People in non-traditional jobs judged more harshly

“The reason I got interested is, there was so much talk about race and gender barriers being broken,” said Victoria Brescoll, psychology scientist at Yale University, who led the study.

Brescoll suspected that people who have a job not normally associated with their gender would be under closer scrutiny and more likely to get in trouble for mistakes, reports the journal Psychological Science.

“Any mistakes that they make, even very minor ones, could be magnified and seen as even greater mistakes,” she said.Brescoll and colleagues, Erica Dawson and Eric Luis Uhlmann, came up with a list of high-status jobs that are normally held by one gender or the other, a statement by the university said.

This was easy for men, but actually quite difficult for women; the one they came up with was the president of a woman's college.

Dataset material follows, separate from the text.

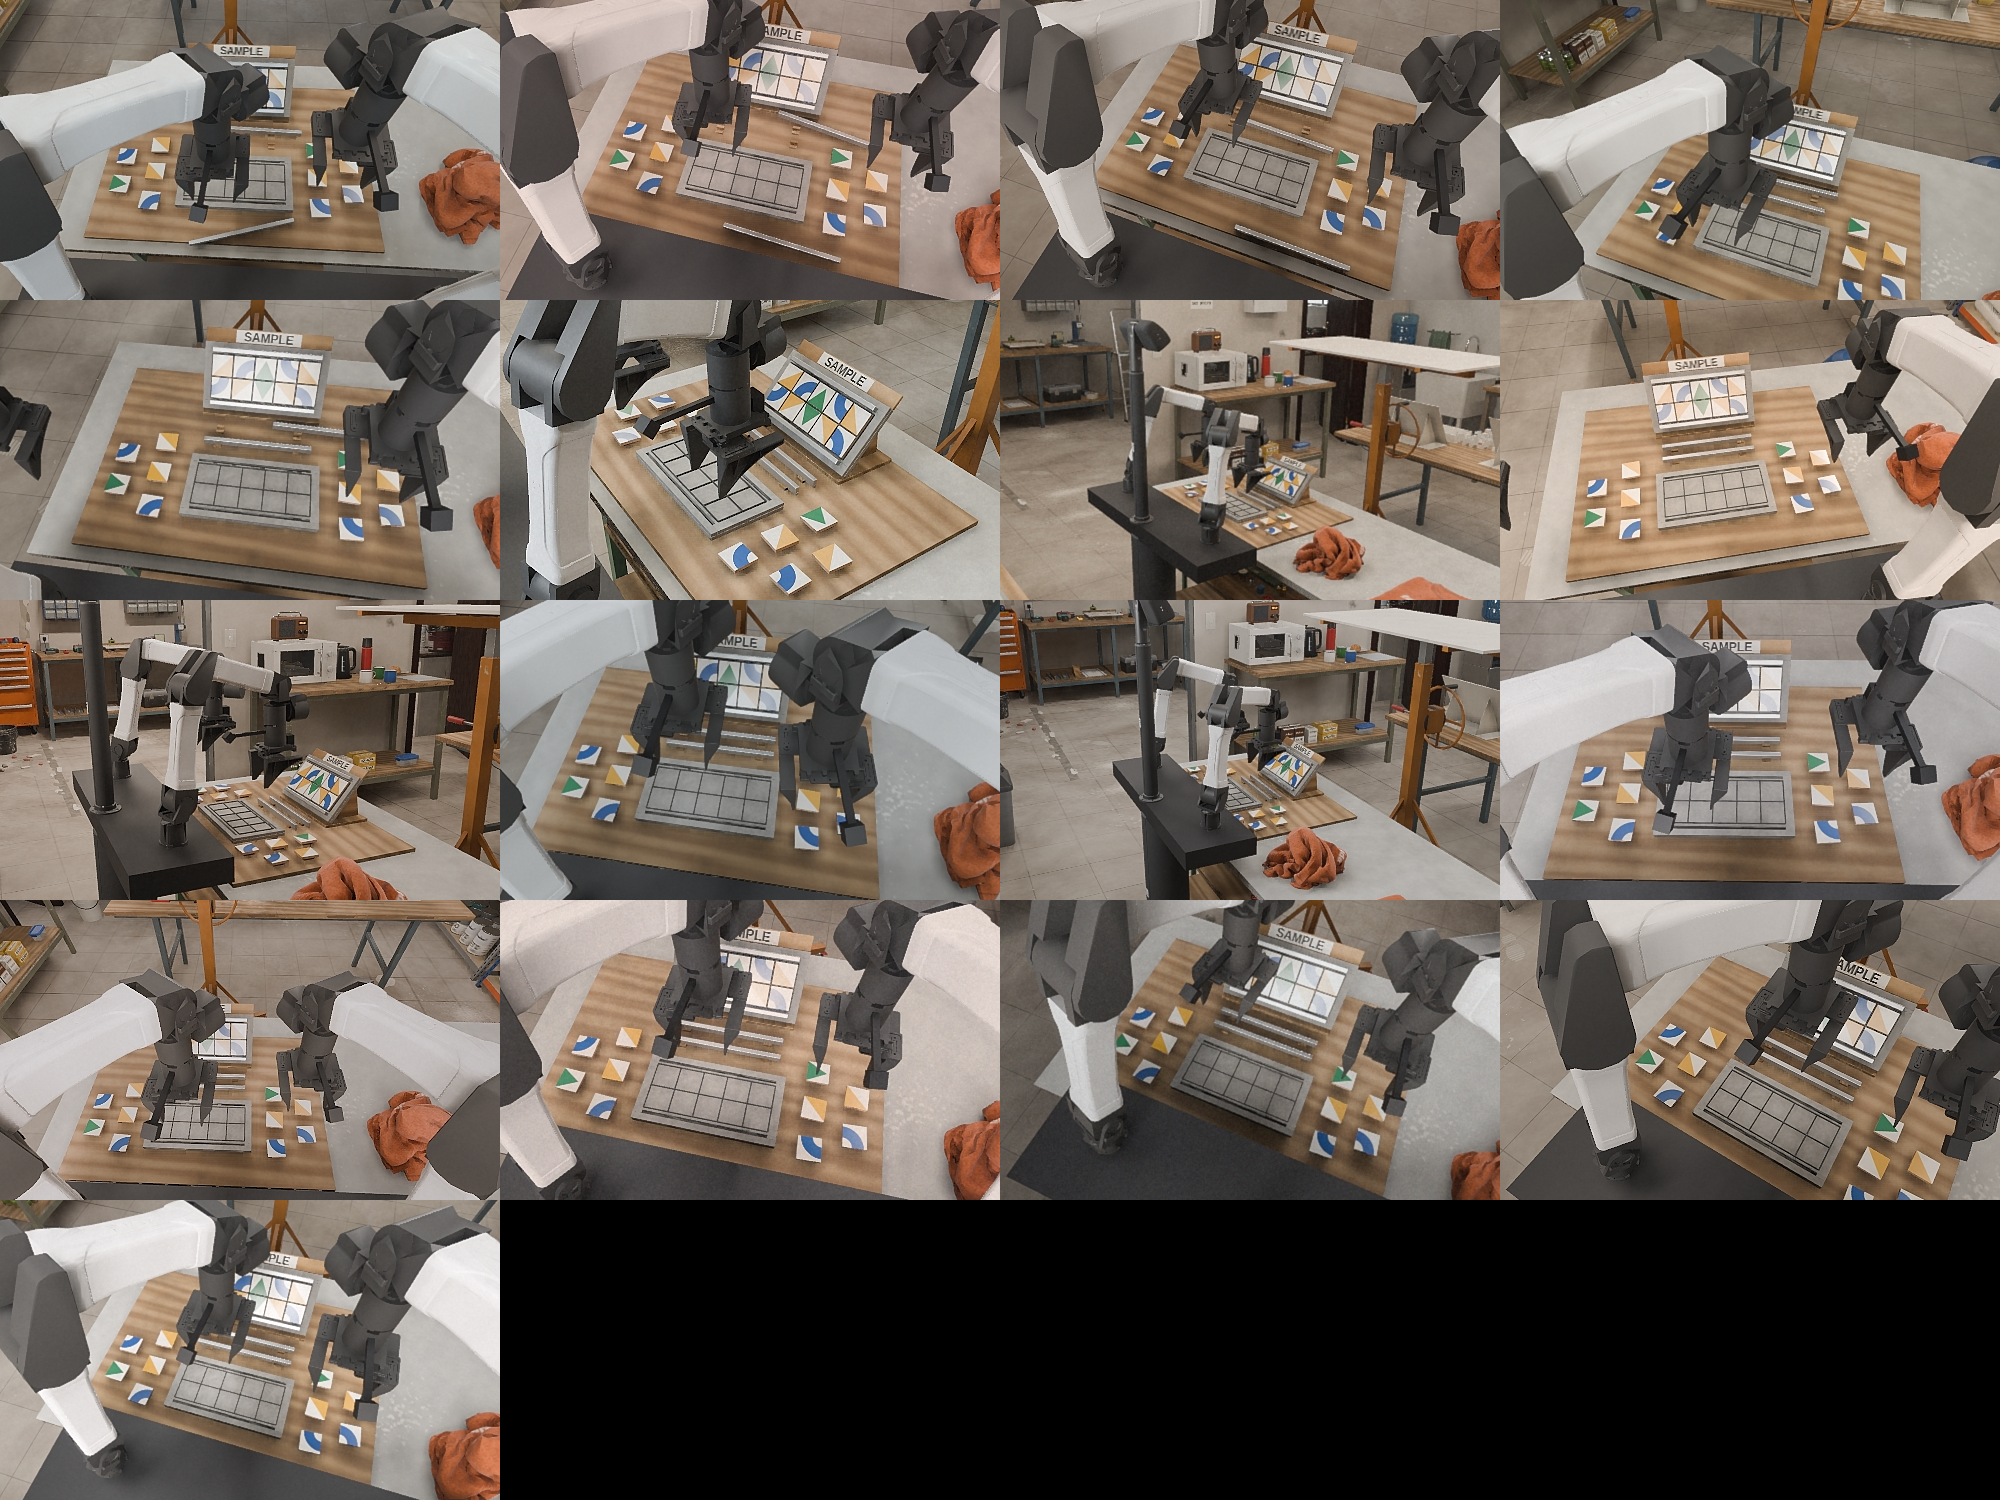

About 200 volunteers read a scenario in which either a police chief or a women's college president made a mistake - not sending enough police officers (or campus security officers) to respond to a protest.

The gender of the police chief or college president varied and different people read different texts. Then they were asked how they judged the person who made the mistake. People who were the non-stereotypical gender were judged more harshly - the volunteers saw them as less competent and deserving of less status. The same was true in other tests with a female chief executive officer of an aerospace engineering firm and a chief judge.